Speaker
Description
The winding angle of the heliospheric magnetic field (HMF) is investigated by analyzing approximately 60 years of in situ spacecraft observations of the solar wind and the HMF at Earth. Yearly averages of the winding angle of the Low-Resolution OMNI (LRO) dataset, hosted on the NASA OMNIWeb website, are calculated taking into consideration the sector structure of the magnetic field measurements. The Lomb-Scargle periodogram is employed as a statistical method to determine whether the yearly averaged results show a dependence on the 11-year solar cycle. The results of previous analyses of the winding angle defined by the Parker model of the HMF at Earth are reproduced within reasonable agreement, after which the analysis is extended to the full LRO dataset for the case of a two-dimensional (2D) winding angle, and a three-dimensional (3D) model of the winding angle.
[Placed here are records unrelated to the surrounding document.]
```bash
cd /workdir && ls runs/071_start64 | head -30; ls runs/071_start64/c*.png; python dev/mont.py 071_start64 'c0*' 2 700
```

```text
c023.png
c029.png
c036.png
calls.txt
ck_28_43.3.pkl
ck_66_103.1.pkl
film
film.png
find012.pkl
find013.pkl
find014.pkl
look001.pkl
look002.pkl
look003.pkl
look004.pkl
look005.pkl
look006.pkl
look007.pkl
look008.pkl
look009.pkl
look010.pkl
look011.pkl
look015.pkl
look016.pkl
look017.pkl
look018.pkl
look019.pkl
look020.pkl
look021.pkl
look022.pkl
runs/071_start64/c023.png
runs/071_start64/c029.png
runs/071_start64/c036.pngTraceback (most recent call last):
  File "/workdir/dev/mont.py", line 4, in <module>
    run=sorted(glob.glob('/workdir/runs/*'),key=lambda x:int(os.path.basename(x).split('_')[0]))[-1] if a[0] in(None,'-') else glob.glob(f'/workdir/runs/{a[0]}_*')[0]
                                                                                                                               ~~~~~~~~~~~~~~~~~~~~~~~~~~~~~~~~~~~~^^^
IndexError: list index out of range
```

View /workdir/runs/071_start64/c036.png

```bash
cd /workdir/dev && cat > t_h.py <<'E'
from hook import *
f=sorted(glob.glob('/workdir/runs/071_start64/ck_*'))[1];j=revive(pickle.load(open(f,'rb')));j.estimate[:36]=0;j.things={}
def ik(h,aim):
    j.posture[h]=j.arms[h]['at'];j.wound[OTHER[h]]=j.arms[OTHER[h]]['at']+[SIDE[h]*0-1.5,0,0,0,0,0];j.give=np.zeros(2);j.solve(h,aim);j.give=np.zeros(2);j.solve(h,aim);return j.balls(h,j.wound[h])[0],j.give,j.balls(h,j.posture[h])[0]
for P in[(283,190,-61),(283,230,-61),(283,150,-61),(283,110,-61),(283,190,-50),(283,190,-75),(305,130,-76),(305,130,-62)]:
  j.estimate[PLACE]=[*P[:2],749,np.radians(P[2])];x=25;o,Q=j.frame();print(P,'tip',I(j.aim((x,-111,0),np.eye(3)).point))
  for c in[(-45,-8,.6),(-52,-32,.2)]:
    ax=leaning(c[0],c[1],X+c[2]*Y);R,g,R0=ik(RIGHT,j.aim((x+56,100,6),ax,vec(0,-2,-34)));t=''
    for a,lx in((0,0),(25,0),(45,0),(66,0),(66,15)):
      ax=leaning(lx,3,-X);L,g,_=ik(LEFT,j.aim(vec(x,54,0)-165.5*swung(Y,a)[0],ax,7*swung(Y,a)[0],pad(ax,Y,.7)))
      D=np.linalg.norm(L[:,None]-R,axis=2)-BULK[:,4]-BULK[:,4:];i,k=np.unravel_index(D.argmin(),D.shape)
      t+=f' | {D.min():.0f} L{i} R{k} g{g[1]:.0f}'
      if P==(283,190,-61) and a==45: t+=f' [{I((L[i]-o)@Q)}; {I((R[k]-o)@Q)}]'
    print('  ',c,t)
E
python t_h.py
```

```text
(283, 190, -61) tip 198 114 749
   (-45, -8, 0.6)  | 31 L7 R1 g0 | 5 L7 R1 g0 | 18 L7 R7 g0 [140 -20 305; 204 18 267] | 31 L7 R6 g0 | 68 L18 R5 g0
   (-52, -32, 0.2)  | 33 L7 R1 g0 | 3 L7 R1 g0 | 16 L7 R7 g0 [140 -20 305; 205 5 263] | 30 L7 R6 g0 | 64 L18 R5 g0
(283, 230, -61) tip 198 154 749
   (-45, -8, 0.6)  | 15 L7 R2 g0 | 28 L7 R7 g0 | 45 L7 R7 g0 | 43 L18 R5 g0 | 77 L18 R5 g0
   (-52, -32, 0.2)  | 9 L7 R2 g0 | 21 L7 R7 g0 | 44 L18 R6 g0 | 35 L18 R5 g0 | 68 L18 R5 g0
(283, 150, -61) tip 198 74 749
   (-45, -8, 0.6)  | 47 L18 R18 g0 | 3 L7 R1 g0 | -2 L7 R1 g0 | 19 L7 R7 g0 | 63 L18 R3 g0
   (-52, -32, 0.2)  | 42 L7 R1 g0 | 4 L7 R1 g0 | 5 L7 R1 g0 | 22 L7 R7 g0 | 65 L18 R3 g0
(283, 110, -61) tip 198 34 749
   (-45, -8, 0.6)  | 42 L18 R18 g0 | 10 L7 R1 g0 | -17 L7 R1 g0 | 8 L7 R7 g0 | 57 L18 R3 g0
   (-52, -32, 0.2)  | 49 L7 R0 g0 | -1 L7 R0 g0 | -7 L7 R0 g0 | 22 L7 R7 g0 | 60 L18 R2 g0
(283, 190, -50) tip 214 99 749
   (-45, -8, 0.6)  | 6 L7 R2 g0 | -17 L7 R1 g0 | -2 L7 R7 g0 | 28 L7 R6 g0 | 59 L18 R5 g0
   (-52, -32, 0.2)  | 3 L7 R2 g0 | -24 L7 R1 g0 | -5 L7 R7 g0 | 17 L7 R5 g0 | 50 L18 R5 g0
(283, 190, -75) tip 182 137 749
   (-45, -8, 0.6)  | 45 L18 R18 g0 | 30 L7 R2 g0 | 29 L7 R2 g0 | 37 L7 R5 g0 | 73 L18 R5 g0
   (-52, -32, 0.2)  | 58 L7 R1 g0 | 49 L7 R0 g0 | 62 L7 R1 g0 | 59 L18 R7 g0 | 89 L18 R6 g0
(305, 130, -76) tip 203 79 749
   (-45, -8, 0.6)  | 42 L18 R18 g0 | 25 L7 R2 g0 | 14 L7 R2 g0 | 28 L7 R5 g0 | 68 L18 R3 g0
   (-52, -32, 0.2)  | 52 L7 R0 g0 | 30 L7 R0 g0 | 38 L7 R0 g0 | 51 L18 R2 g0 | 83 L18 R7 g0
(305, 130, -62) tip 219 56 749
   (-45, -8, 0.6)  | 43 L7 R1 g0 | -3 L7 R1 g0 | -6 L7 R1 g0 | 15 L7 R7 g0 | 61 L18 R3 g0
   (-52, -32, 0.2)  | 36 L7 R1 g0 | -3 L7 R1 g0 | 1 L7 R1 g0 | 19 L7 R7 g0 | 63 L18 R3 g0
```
In general, the 2D winding angle was found to be overwound from the average value predicted by the Parker model and to a similar degree as reported by previous studies, while also showing a statistically significant dependence on the solar cycle. The 3D winding angle was found to be underwound from the average value predicted by the Parker model, with no statistically significant dependence on the solar cycle. The underwound result of the 3D HMF can, in principle, be explained by a simple model of the HMF that accounts for the influence of turbulent fluctuations transverse to the Parker HMF that yields similar deviations from the winding angles predicted by the Parker HMF as those of the 3D winding angle model.